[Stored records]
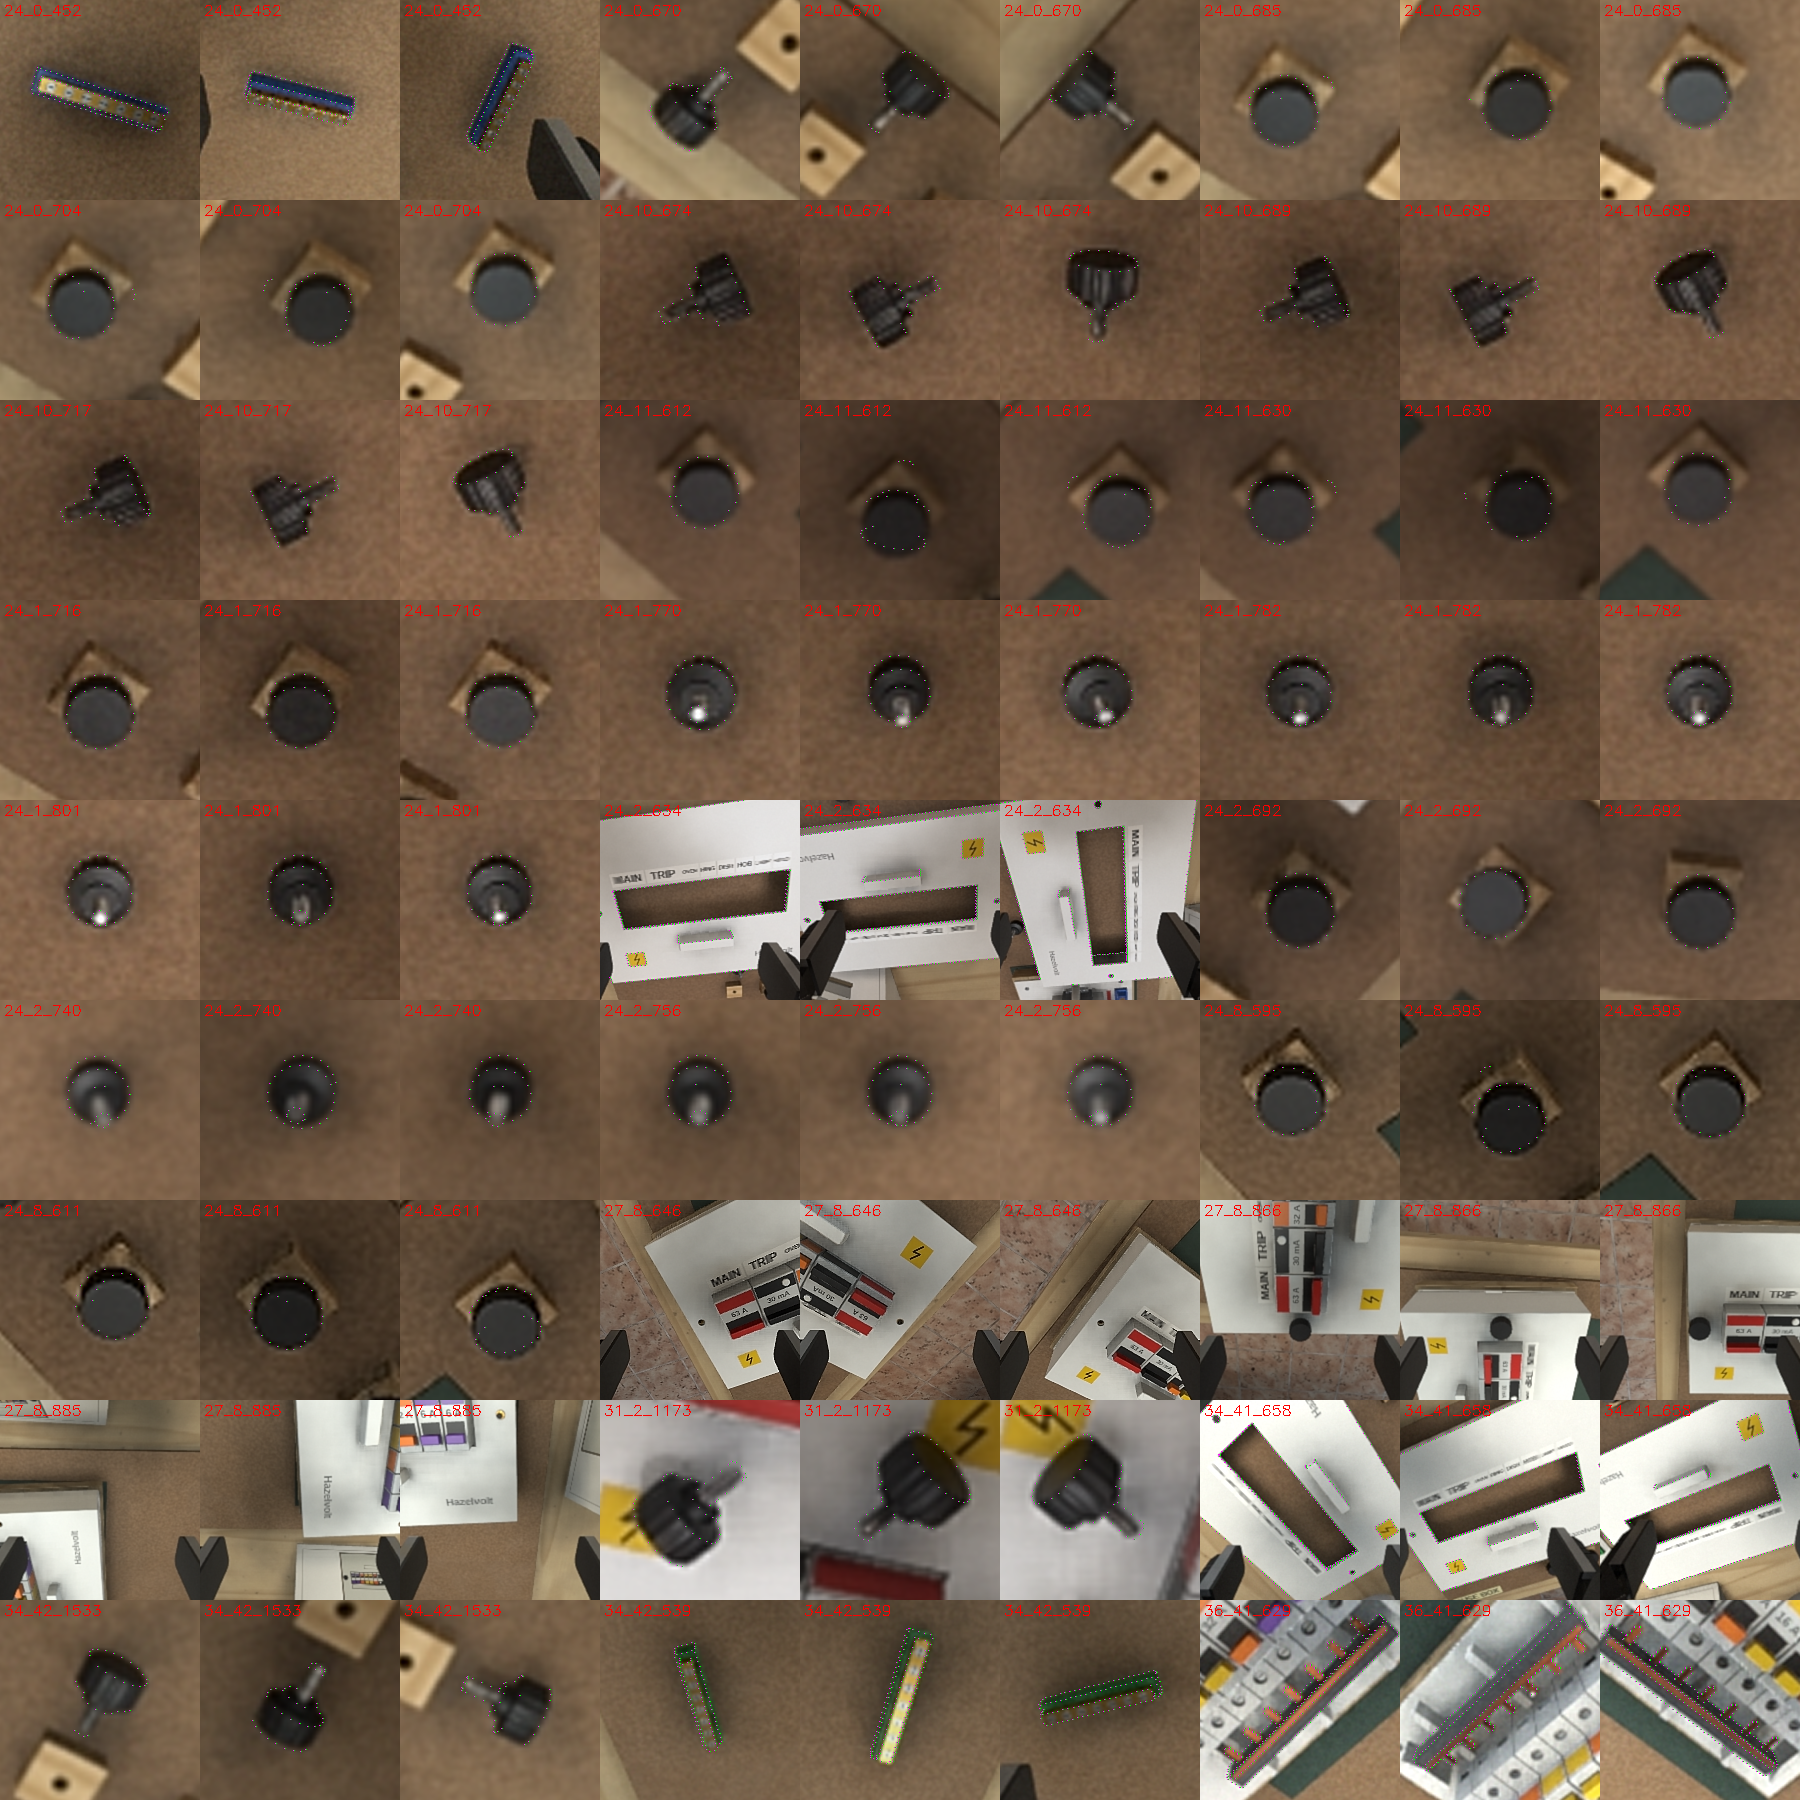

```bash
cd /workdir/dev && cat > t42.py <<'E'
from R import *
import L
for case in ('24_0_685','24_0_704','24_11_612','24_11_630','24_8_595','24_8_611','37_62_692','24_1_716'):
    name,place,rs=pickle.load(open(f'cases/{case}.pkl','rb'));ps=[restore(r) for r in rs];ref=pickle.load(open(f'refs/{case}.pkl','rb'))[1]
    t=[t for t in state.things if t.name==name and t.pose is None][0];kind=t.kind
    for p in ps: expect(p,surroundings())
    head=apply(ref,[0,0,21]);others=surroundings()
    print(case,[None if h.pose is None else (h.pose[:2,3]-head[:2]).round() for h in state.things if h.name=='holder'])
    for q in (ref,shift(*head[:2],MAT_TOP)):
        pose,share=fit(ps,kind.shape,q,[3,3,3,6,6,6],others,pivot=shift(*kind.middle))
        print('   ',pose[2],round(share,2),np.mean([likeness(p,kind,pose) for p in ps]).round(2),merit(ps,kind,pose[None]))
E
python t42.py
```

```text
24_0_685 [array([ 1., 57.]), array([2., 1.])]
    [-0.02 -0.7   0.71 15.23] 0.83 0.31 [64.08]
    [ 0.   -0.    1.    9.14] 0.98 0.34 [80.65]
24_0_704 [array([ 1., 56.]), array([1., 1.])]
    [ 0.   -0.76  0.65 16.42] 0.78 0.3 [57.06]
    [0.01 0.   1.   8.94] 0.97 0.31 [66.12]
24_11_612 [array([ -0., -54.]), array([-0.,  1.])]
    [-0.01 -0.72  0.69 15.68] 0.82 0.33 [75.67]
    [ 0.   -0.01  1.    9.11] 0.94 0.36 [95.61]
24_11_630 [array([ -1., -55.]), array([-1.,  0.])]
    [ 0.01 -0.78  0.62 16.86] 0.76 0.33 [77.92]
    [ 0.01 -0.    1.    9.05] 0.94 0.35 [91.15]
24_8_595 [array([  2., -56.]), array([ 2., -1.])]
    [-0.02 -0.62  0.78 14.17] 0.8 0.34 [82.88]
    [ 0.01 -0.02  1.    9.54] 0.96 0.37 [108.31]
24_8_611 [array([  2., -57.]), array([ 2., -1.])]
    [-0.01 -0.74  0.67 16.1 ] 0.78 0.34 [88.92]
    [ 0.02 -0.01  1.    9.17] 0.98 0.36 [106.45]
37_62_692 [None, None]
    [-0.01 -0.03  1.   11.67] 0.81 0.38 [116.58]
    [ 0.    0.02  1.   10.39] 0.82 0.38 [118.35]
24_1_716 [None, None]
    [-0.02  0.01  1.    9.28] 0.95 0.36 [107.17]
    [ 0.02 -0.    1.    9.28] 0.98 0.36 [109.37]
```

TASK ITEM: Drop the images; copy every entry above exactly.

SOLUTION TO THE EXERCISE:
```bash
cd /workdir/dev && cat > t42.py <<'E'
from R import *
import L
for case in ('24_0_685','24_0_704','24_11_612','24_11_630','24_8_595','24_8_611','37_62_692','24_1_716'):
    name,place,rs=pickle.load(open(f'cases/{case}.pkl','rb'));ps=[restore(r) for r in rs];ref=pickle.load(open(f'refs/{case}.pkl','rb'))[1]
    t=[t for t in state.things if t.name==name and t.pose is None][0];kind=t.kind
    for p in ps: expect(p,surroundings())
    head=apply(ref,[0,0,21]);others=surroundings()
    print(case,[None if h.pose is None else (h.pose[:2,3]-head[:2]).round() for h in state.things if h.name=='holder'])
    for q in (ref,shift(*head[:2],MAT_TOP)):
        pose,share=fit(ps,kind.shape,q,[3,3,3,6,6,6],others,pivot=shift(*kind.middle))
        print('   ',pose[2],round(share,2),np.mean([likeness(p,kind,pose) for p in ps]).round(2),merit(ps,kind,pose[None]))
E
python t42.py
```

```text
24_0_685 [array([ 1., 57.]), array([2., 1.])]
    [-0.02 -0.7   0.71 15.23] 0.83 0.31 [64.08]
    [ 0.   -0.    1.    9.14] 0.98 0.34 [80.65]
24_0_704 [array([ 1., 56.]), array([1., 1.])]
    [ 0.   -0.76  0.65 16.42] 0.78 0.3 [57.06]
    [0.01 0.   1.   8.94] 0.97 0.31 [66.12]
24_11_612 [array([ -0., -54.]), array([-0.,  1.])]
    [-0.01 -0.72  0.69 15.68] 0.82 0.33 [75.67]
    [ 0.   -0.01  1.    9.11] 0.94 0.36 [95.61]
24_11_630 [array([ -1., -55.]), array([-1.,  0.])]
    [ 0.01 -0.78  0.62 16.86] 0.76 0.33 [77.92]
    [ 0.01 -0.    1.    9.05] 0.94 0.35 [91.15]
24_8_595 [array([  2., -56.]), array([ 2., -1.])]
    [-0.02 -0.62  0.78 14.17] 0.8 0.34 [82.88]
    [ 0.01 -0.02  1.    9.54] 0.96 0.37 [108.31]
24_8_611 [array([  2., -57.]), array([ 2., -1.])]
    [-0.01 -0.74  0.67 16.1 ] 0.78 0.34 [88.92]
    [ 0.02 -0.01  1.    9.17] 0.98 0.36 [106.45]
37_62_692 [None, None]
    [-0.01 -0.03  1.   11.67] 0.81 0.38 [116.58]
    [ 0.    0.02  1.   10.39] 0.82 0.38 [118.35]
24_1_716 [None, None]
    [-0.02  0.01  1.    9.28] 0.95 0.36 [107.17]
    [ 0.02 -0.    1.    9.28] 0.98 0.36 [109.37]
```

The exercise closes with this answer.